With consumer habits shifting, how can brands adapt in a world that’s data driven, harder to track and increasingly mobile-first?

How brands can grow in a mobile-first world: GSK, Specsavers, Mars

“Too often, mobile advertising is used just for short-term purposes and activation,” said Sophie Evans, creative account strategist at brand media platform Teads. “Brand building isn’t mobile first. It should be.”

Evans was speaking to a select group of brand executives, gathered at an online breakfast seminar as part of Campaign Media360. Industry’s leading brand and mobile thinkers shared their insights at this thought-leading seminar.

The power of nuance
“The important thing is understanding the consumer’s interests as they go from social to other channels and from mobile to platforms,” said Danny Parra, global media director at Starcom. Nuance, he explained, is more important than high-impact creative. And this is even more true, as we move to a cookieless environment.

The industry needs to understand contextual cues to unpick consumer intent: “We need to look at emotion, changes in consumer behaviour and needs around specific moments in the year,” said Mindshare’s Harry Adams, the company’s global digital strategist, “to understand what the consumer needs in the moment.”

Sarah Hanley, brand experience strategist at Old El Paso, gave a successful example of this using the Unilever brand Coleman’s Mustard. Recently, Coleman’s did a page takeover of online recipes for beef wellington, using the slogan “put some welly in your wellington.”

Cordelia Linacre, media and content director at Mars Wrigley, underlined the effectiveness of Dove’s mobile campaign on how mobile photo filters affected girls’ confidence. “[That’s an] issue that’s directly relevant to the channel.”

Live long – live wide
“Campaigns should be mobile first,” said Zara Bryson, strategy and innovation director at Publicis Media, “but they shouldn’t be mobile only.” Strategy, message and creative must all be flexible enough to work across a range of different media and channels, throughout the lifetime of the campaign. “It’s good to start on mobile but you still need the concept to work when you scale to TV and out-of-home media.”

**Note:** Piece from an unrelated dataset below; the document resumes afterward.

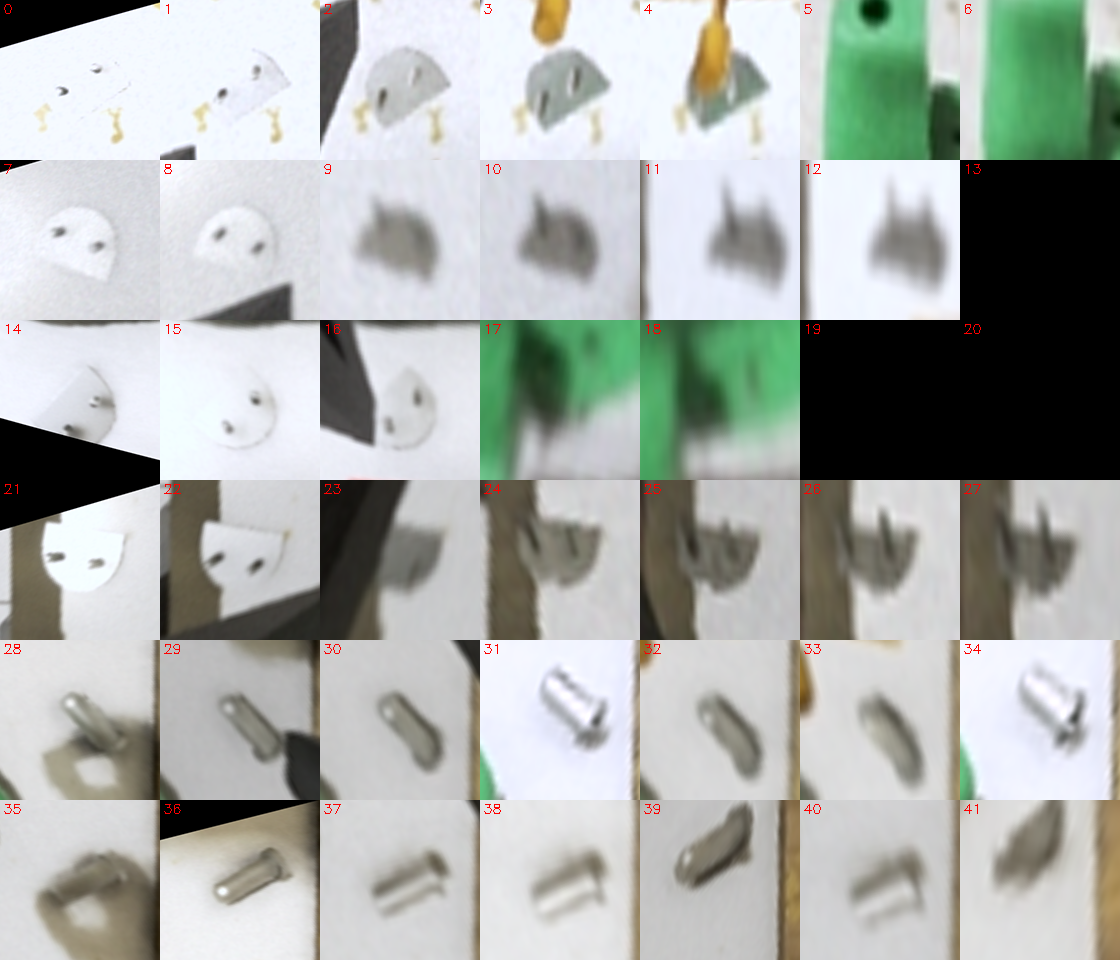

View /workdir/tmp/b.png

Jonathan Lewis, global head of Teads Studio highlighted the ability, with the right planning and creative, to use other channels and media to get a compounding effect, amplifying and reinforcing the impact of your mobile creative and mobile campaign. With the right strategy — involving mobile and social planners from that start — agencies and brands can achieve this efficiently and with the greatest impact.

Phil Jackson, global digital analytics lead at GSK, talked metrics. With the slow death of the cookie, brands need to avoid the pitfalls of misattribution. Yes, establish what success looks like before the campaign but, equally, brand managers and agencies need to be able to track how behaviour, and measurements, change and how their KPIs should take on these changes during the development of the campaign. 

Top brains – top tips
So how can you succeed? Both Sarah Hanley of Old El Paso and Chris Carter, director of marketing at Specsavers, said tightly integrated planning at speed is core.

“By March 2020 we’d moved to daily planning meetings,” said Carter. “We used these to tap into the conversations consumers were having organically, allowing these to shape what the brand would talk about that week. Crucial to our success, was ensuring that our agency partners were fully integrated, with the same access to resources and information as internal stakeholders.” 

Hanley explained that it helps hugely bringing agency and in-house social and mobile teams onboard as early in the planning process as possible. 

Bryson said the speed at which consumer behaviour is changing. “Brands often start mobile first,” she said, “but then they’re not sure how to move that campaign into other channels. We need to follow the customer’s behaviour and allow that to determine how our campaigns evolve and optimise.”

To close, Teads’s Sophie Evans said each campaign needs a robust intellectual framework, one that allows for evolution across different formats. “The key,” she said, “is to get the balance right. That’s something we’re working on all the time.”